Page 22 of Memory


  "Good morning, General. I'm here to see Illyan."

  "Again? I thought I'd settled that. Illyan is in no condition to socialize."

  "I didn't think he was. I request admittance to see him."

  "Request denied." Haroche's hand moved to cut the com.

  Miles controlled his temper, and tried to muster soft words and weasely arguments. He was willing to talk all day, till he talked himself inside. No, not soft words—Haroche favored a blunt aproach, for all that he assiduously tailored his own speech to Vorbarr Sultana upper-class standard. "Haroche! Talk to me! This is getting old. What the devil's going on in there that has the hairs up your butt so bad? I'm trying to help, dammit."
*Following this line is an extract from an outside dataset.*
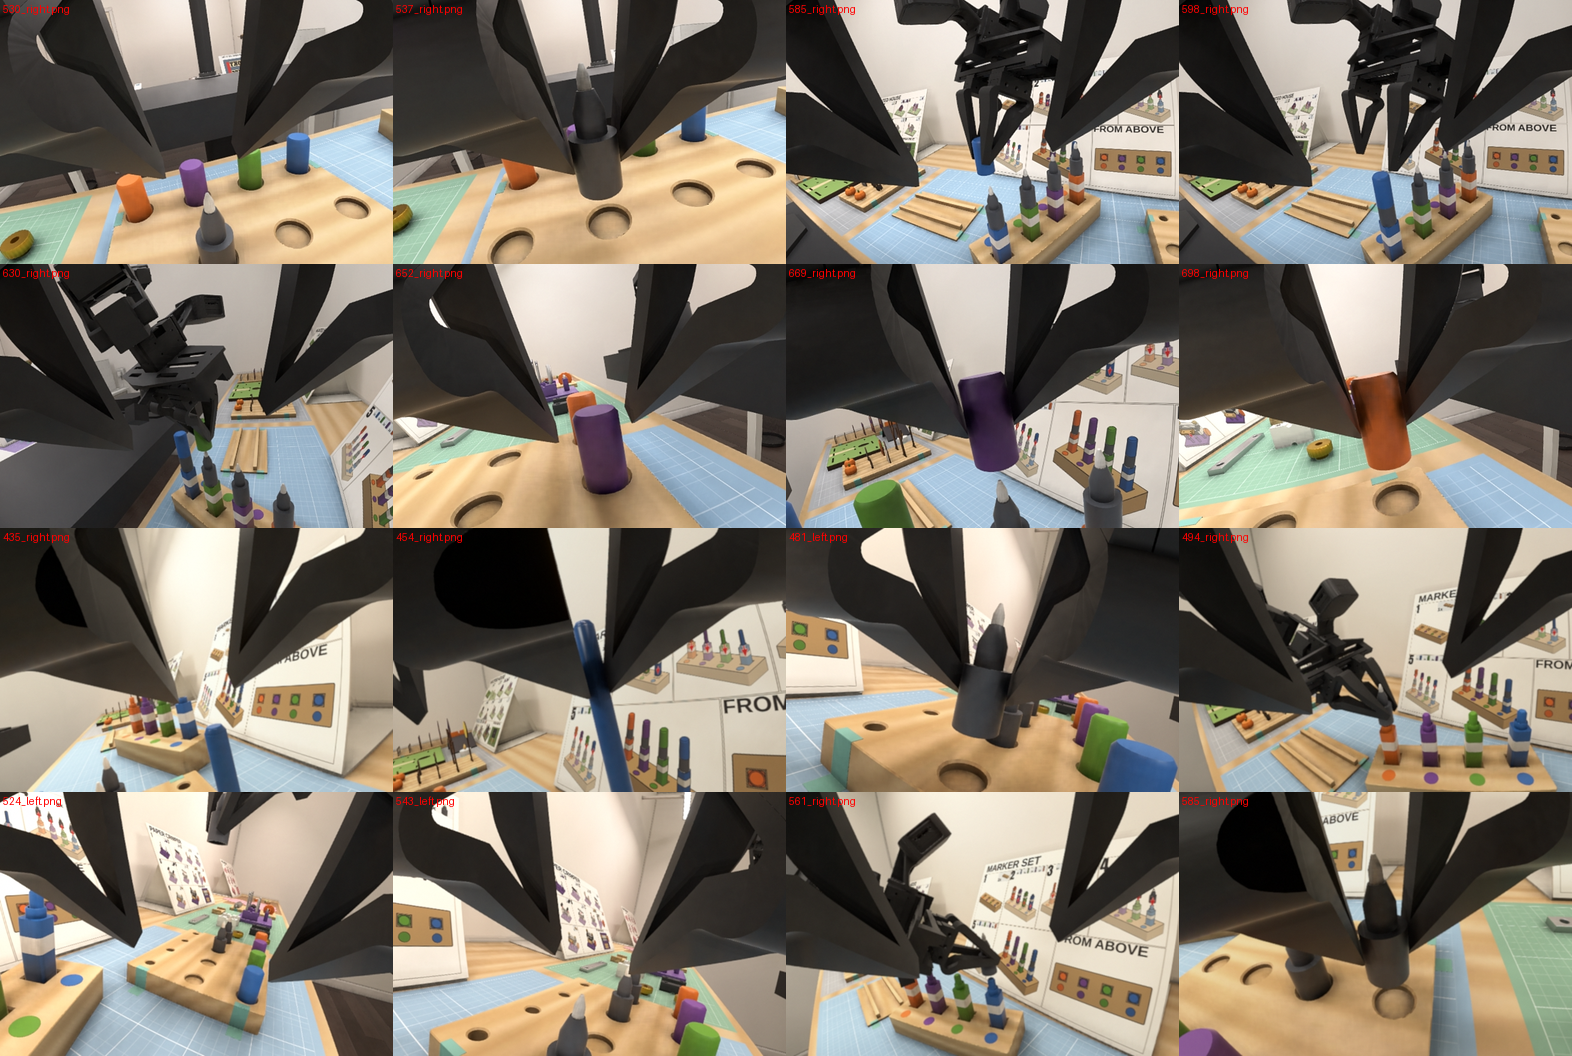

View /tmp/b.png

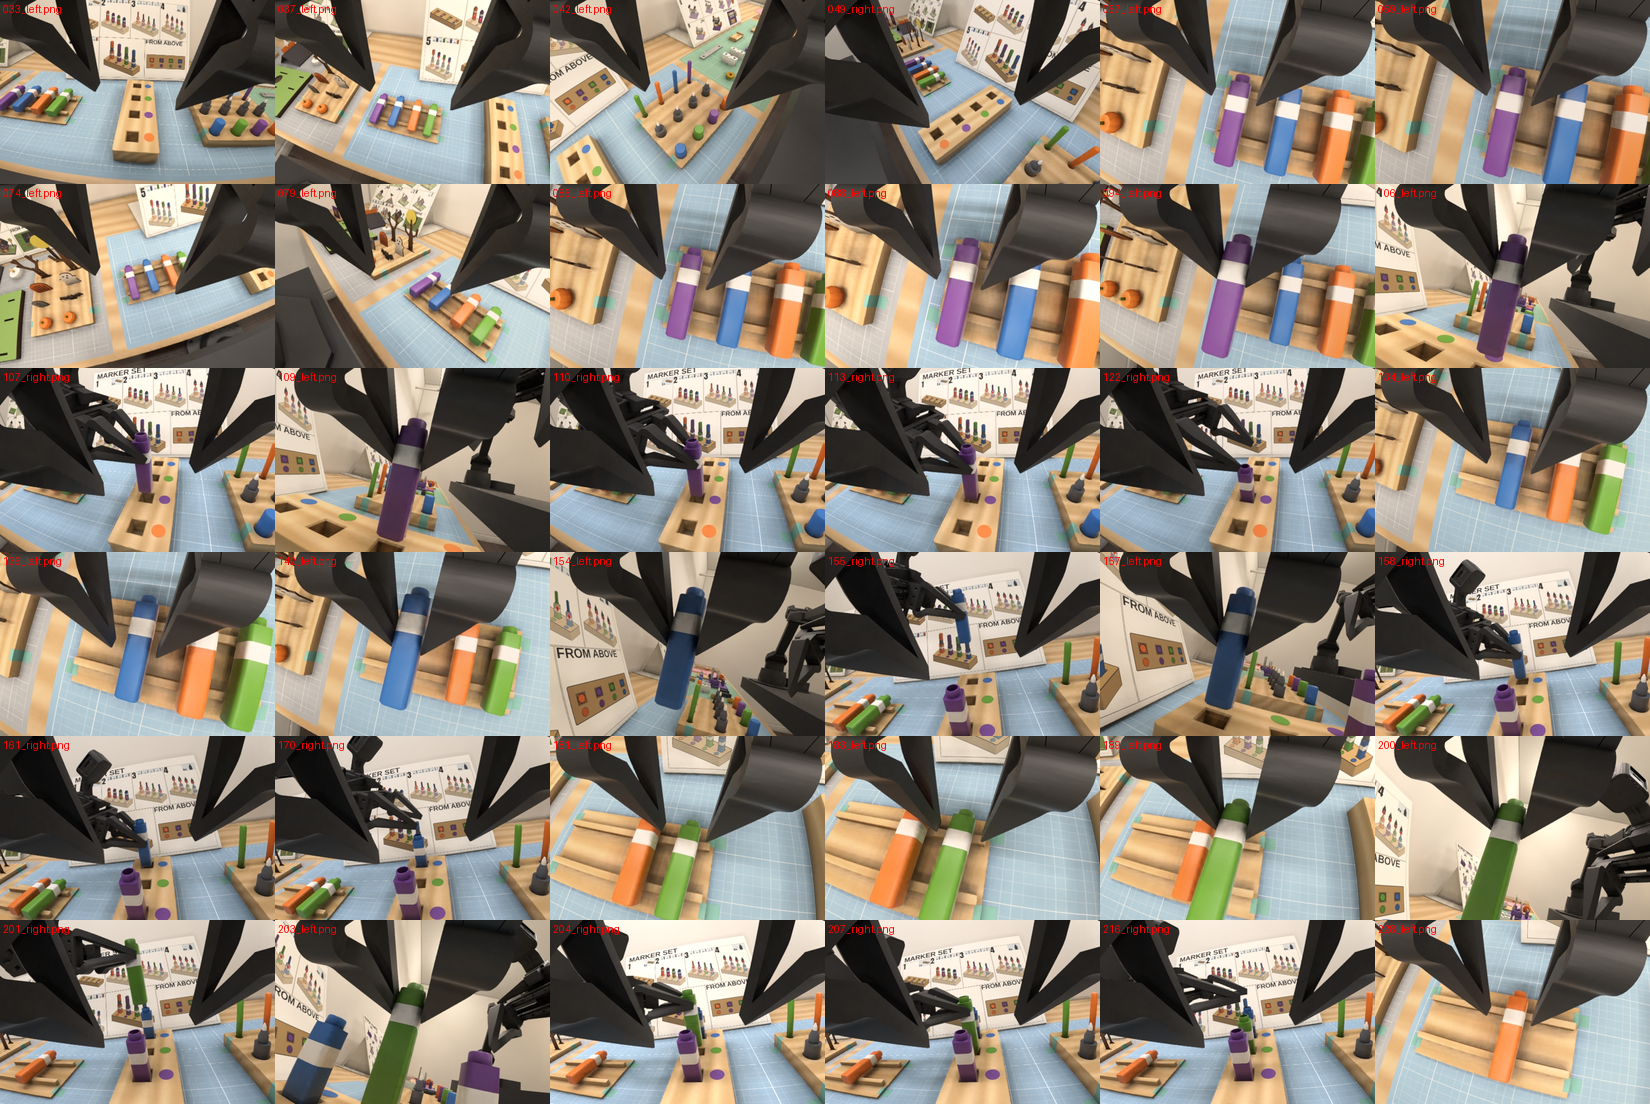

  For a moment, Haroche frowned less deeply, but then his face hardened again. "Vorkosigan, you have no business in this place now. Please remove yourself."

  "No."

  "Then I will have you removed."

  "Then I will return."

  Haroche's lips thinned. "I don't suppose I can have you shot, considering who your father is. And besides, it's known that you have . . . mental problems. But if you go on making a nuisance of yourself, I might have you arrested."

  "On what charge?"

  "Trespass in a restricted area alone is good for a year in detention. I imagine I could come up with others. Resisting arrest is almost a sure bet. But I wouldn't hesitate to have you stunned."

  He wouldn't dare. "How many times?"

  "How many times do you propose to make it necessary?"

  Miles said through his teeth, "You can't count past twenty-two even with your boots off, Haroche." It was serious insult to imply extra digits, on this mutation-scarred planet. Both Martin and the listening clerk watched the rising temperature of this exchange with increasing alarm.

  Haroche's face reddened. "That does it. Illyan was soft in the head to discharge you—I'd have had you court-martialed. Get out of my building now."

  "Not until I see Illyan."

  Haroche cut the com.

  About a minute later, two armed guards appeared around the corner, and marched toward Miles, who was badgering the clerk to try Haroche's secretary again. Dammit, he wouldn't dare—would he . . . ?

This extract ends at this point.